Exhaustion: When revealed: Exhaust any Character with 1 (or more) Damage. Shadow: Exhaust any Character with 2 (or more) Damage.

Favourite Player card: From this adventure pack it has to be Radagast as he is so thematic to this quest and how the character appears in Tolkien’s work. He’s very useful in Eagle decks but still very narrow elsewhere. A new hero version of him was just released, so this ally will likely fade from the card pool despite more Creatures being in the card pool during the latest cycle.

I thought hard about changing my deck and heroes but in the end I stuck to my dream team of Aragorn, Legolas and Beravor with starting attachments of Song of Battle, Song of Wisdom and Song of Travel respectively. My starting Threat was 31 as I didn’t use a Haven. I added more healing cards, a few more Eagles to the deck and, of course, I added Radagast that came with this set as he’s part of the theme of this quest.


The first time out went really smoothly and even though I saw no sign of any eagles (apart from poor Wilyador), or Radagast. I still beat the quest with no real problems. I think the encounter deck was really kind with no nasty enemies such as Ungoliant’s Spawn appearing, and a few early copies of Athelas that were guarded by nice locations. I also pulled out a Lore of Imladris quickly so could heal Wilyador slightly as I entered the second stage of the quest and only needed to find 2 Athelas cards to win. Getting out Gandalf to help me quest meant that stage 2 went by easily too and stage 3 is just a non-event.

Playing it a second time, the starting hand was excellent – all the cards you would want, such as Steward of Gondor, Celebrian’s Stone, Gandalf and Lore of Imladris. I did get some eagles on the table and Radagast made a fairly early appearance too so could heal Wilyador a bit as I went through stage 2 of the quest. Another lucky Lore of Imladris came out early, so this time, again with a very gentle encounter deck apart from some nasty Swarming Insects, I again only needed to find 2 Athelas to heal the wounded eagle.

For some more danger and theme, I added the Dol Guldur Stronghold for my third game. Even though I had an excellent opening hand, this was a completely different experience, not because of Dol Guldur, but because Athelas seemed to be out of season! I didn’t see one leaf of it nor a Forest Grove at all. Poor Wilyador was soon overcome by his wounds as no matter how slowly I tried to quest, we got to stage 3 too quickly.

My last attempt at the quest I used Dol Guldur again and had a very balanced session, albeit with a kind player deck with some useful cards out early. I managed to complete the quest including a final battle with Chieftain Uftak who I saw as the leader of the orcs that wounded Wilyador initially and had been tracking the company. It’s lovely when new card mechanics add to the story a quest creates.

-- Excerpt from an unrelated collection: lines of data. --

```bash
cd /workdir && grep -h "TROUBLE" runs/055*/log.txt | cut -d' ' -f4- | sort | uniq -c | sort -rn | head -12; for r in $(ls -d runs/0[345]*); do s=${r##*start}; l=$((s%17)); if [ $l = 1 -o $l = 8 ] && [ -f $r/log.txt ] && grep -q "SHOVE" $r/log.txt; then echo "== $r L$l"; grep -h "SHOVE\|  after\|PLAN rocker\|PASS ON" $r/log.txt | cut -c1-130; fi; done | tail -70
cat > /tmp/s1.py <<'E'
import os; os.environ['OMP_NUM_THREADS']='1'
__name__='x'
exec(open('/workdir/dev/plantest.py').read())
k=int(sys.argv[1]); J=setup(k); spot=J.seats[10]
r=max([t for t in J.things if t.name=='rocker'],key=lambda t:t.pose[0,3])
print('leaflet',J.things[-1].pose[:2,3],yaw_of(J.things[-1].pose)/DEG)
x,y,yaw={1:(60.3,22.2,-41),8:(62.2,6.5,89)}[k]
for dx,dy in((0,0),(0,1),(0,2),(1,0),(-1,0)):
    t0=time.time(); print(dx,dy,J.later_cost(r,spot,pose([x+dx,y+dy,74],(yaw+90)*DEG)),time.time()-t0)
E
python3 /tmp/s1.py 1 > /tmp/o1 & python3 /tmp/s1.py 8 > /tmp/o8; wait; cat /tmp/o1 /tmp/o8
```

Favourite card combo:  A brilliant pair is Support of the Eagles when you have an Eagles of the Misty Mountains with a few Eagle cards under it from a Winged Guardian or Vassal of the Windlord that have left play. It can mean you can soon get a +4ATK on your Hero without having to exhaust the Eagles of the Misty Mountains.

A Hero’s Story – Prince Imrahil: A hero that was cut from the movies and only had a minor role in the books too, but is clearly an important character as Prince of Dol Amroth. He’s clearly a ‘hero’ in every sense of the word too, being part of the Leadership sphere to influence the Men around him, and more than a little resembles a cheaper version of Aragorn. Imrahil’s ability to be able to attack or defend when another character leaves play clearly indicates that, if someone under his command is killed he charges to the rescue.

I really enjoyed playing the quest again as it tells the story very effectively. I know some find it aggravating due to the last ‘stage’ being not a stage at all, but for me it was very enjoyable and very thematic to boot.

Now I think I’d better get my walking boots on as those hills look they might need some exploring…

“The Road Goes Ever On…”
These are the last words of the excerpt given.